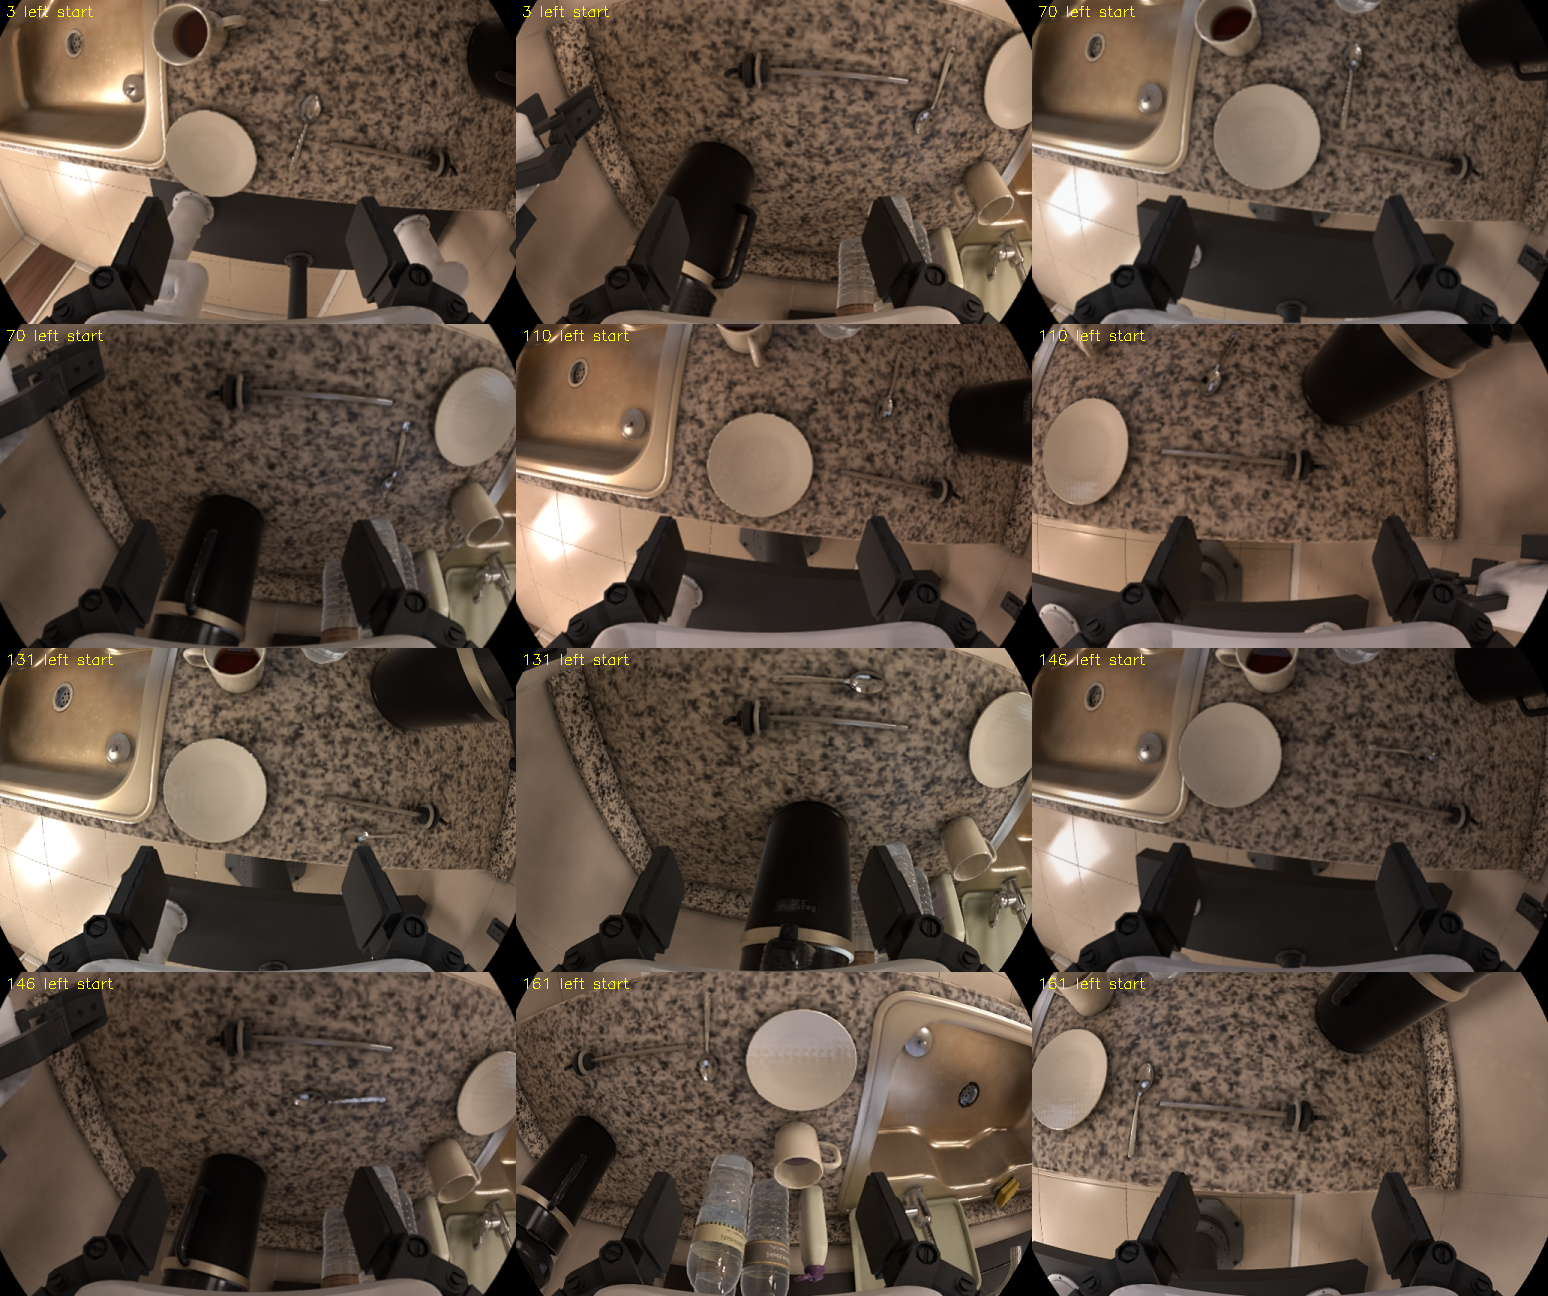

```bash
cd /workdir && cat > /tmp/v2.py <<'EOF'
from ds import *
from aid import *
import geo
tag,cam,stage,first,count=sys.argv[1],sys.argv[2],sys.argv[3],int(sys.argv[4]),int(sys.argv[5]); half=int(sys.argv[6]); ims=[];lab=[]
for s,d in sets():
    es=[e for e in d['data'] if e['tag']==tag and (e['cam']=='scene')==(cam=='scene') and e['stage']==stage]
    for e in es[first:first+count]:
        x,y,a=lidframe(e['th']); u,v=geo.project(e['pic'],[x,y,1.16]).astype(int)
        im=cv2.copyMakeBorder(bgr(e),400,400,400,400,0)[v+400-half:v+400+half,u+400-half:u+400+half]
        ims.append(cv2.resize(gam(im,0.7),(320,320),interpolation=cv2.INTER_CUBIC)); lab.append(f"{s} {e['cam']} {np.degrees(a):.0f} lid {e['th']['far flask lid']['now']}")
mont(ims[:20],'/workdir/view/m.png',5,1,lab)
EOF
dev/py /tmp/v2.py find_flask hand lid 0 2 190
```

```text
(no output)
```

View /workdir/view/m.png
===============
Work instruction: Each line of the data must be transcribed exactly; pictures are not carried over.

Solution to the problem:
```bash
cd /workdir && cat > /tmp/v2.py <<'EOF'
from ds import *
from aid import *
import geo
tag,cam,stage,first,count=sys.argv[1],sys.argv[2],sys.argv[3],int(sys.argv[4]),int(sys.argv[5]); half=int(sys.argv[6]); ims=[];lab=[]
for s,d in sets():
    es=[e for e in d['data'] if e['tag']==tag and (e['cam']=='scene')==(cam=='scene') and e['stage']==stage]
    for e in es[first:first+count]:
        x,y,a=lidframe(e['th']); u,v=geo.project(e['pic'],[x,y,1.16]).astype(int)
        im=cv2.copyMakeBorder(bgr(e),400,400,400,400,0)[v+400-half:v+400+half,u+400-half:u+400+half]
        ims.append(cv2.resize(gam(im,0.7),(320,320),interpolation=cv2.INTER_CUBIC)); lab.append(f"{s} {e['cam']} {np.degrees(a):.0f} lid {e['th']['far flask lid']['now']}")
mont(ims[:20],'/workdir/view/m.png',5,1,lab)
EOF
dev/py /tmp/v2.py find_flask hand lid 0 2 190
```

```text
(no output)
```

View /workdir/view/m.png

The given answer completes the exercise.